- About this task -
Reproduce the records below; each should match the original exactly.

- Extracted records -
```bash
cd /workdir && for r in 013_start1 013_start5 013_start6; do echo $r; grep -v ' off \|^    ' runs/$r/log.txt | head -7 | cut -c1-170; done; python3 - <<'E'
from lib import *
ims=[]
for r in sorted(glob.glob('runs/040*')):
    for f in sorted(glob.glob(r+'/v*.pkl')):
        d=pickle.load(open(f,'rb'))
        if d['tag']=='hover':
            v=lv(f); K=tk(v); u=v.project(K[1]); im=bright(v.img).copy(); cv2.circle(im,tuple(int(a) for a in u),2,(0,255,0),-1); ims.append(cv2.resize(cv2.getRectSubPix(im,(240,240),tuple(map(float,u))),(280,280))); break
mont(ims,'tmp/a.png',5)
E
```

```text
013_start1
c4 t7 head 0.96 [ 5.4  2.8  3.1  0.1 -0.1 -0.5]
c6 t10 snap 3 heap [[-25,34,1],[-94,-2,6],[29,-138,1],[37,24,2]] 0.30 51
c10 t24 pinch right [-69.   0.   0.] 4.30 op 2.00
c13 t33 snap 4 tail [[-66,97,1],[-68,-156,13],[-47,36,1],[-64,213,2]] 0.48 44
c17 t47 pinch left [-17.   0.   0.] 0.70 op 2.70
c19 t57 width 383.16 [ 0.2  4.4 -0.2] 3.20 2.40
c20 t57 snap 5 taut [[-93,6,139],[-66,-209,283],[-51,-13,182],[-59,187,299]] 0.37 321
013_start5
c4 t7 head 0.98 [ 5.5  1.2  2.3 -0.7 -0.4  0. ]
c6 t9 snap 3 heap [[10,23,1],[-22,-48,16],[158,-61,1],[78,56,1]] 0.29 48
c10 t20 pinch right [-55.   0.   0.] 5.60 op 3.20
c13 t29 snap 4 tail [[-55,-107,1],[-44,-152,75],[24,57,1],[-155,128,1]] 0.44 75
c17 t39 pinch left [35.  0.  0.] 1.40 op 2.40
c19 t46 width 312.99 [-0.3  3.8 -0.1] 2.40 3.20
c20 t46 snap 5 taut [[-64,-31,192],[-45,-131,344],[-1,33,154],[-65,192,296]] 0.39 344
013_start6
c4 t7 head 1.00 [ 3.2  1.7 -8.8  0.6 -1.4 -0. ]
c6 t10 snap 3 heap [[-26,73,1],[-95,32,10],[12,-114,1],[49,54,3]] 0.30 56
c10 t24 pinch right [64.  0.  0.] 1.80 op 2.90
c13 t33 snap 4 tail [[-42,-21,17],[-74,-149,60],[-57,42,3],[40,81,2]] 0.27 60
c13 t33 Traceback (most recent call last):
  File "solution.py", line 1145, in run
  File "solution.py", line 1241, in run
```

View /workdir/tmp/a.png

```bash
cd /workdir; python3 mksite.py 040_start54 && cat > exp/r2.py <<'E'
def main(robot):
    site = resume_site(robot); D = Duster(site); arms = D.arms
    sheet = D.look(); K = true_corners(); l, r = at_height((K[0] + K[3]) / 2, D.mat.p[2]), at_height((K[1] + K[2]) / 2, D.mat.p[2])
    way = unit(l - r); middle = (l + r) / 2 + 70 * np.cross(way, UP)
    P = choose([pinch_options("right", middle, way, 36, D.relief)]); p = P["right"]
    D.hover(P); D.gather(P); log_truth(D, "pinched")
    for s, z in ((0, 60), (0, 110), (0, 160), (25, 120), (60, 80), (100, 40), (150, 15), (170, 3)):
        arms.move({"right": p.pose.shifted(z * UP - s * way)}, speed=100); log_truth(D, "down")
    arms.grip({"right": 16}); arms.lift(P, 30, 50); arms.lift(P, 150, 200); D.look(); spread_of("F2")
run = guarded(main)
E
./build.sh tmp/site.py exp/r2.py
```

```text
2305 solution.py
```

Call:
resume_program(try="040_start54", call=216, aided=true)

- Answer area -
```bash
cd /workdir && for r in 013_start1 013_start5 013_start6; do echo $r; grep -v ' off \|^    ' runs/$r/log.txt | head -7 | cut -c1-170; done; python3 - <<'E'
from lib import *
ims=[]
for r in sorted(glob.glob('runs/040*')):
    for f in sorted(glob.glob(r+'/v*.pkl')):
        d=pickle.load(open(f,'rb'))
        if d['tag']=='hover':
            v=lv(f); K=tk(v); u=v.project(K[1]); im=bright(v.img).copy(); cv2.circle(im,tuple(int(a) for a in u),2,(0,255,0),-1); ims.append(cv2.resize(cv2.getRectSubPix(im,(240,240),tuple(map(float,u))),(280,280))); break
mont(ims,'tmp/a.png',5)
E
```

```text
013_start1
c4 t7 head 0.96 [ 5.4  2.8  3.1  0.1 -0.1 -0.5]
c6 t10 snap 3 heap [[-25,34,1],[-94,-2,6],[29,-138,1],[37,24,2]] 0.30 51
c10 t24 pinch right [-69.   0.   0.] 4.30 op 2.00
c13 t33 snap 4 tail [[-66,97,1],[-68,-156,13],[-47,36,1],[-64,213,2]] 0.48 44
c17 t47 pinch left [-17.   0.   0.] 0.70 op 2.70
c19 t57 width 383.16 [ 0.2  4.4 -0.2] 3.20 2.40
c20 t57 snap 5 taut [[-93,6,139],[-66,-209,283],[-51,-13,182],[-59,187,299]] 0.37 321
013_start5
c4 t7 head 0.98 [ 5.5  1.2  2.3 -0.7 -0.4  0. ]
c6 t9 snap 3 heap [[10,23,1],[-22,-48,16],[158,-61,1],[78,56,1]] 0.29 48
c10 t20 pinch right [-55.   0.   0.] 5.60 op 3.20
c13 t29 snap 4 tail [[-55,-107,1],[-44,-152,75],[24,57,1],[-155,128,1]] 0.44 75
c17 t39 pinch left [35.  0.  0.] 1.40 op 2.40
c19 t46 width 312.99 [-0.3  3.8 -0.1] 2.40 3.20
c20 t46 snap 5 taut [[-64,-31,192],[-45,-131,344],[-1,33,154],[-65,192,296]] 0.39 344
013_start6
c4 t7 head 1.00 [ 3.2  1.7 -8.8  0.6 -1.4 -0. ]
c6 t10 snap 3 heap [[-26,73,1],[-95,32,10],[12,-114,1],[49,54,3]] 0.30 56
c10 t24 pinch right [64.  0.  0.] 1.80 op 2.90
c13 t33 snap 4 tail [[-42,-21,17],[-74,-149,60],[-57,42,3],[40,81,2]] 0.27 60
c13 t33 Traceback (most recent call last):
  File "solution.py", line 1145, in run
  File "solution.py", line 1241, in run
```

View /workdir/tmp/a.png

```bash
cd /workdir; python3 mksite.py 040_start54 && cat > exp/r2.py <<'E'
def main(robot):
    site = resume_site(robot); D = Duster(site); arms = D.arms
    sheet = D.look(); K = true_corners(); l, r = at_height((K[0] + K[3]) / 2, D.mat.p[2]), at_height((K[1] + K[2]) / 2, D.mat.p[2])
    way = unit(l - r); middle = (l + r) / 2 + 70 * np.cross(way, UP)
    P = choose([pinch_options("right", middle, way, 36, D.relief)]); p = P["right"]
    D.hover(P); D.gather(P); log_truth(D, "pinched")
    for s, z in ((0, 60), (0, 110), (0, 160), (25, 120), (60, 80), (100, 40), (150, 15), (170, 3)):
        arms.move({"right": p.pose.shifted(z * UP - s * way)}, speed=100); log_truth(D, "down")
    arms.grip({"right": 16}); arms.lift(P, 30, 50); arms.lift(P, 150, 200); D.look(); spread_of("F2")
run = guarded(main)
E
./build.sh tmp/site.py exp/r2.py
```

```text
2305 solution.py
```

Call:
resume_program(try="040_start54", call=216, aided=true)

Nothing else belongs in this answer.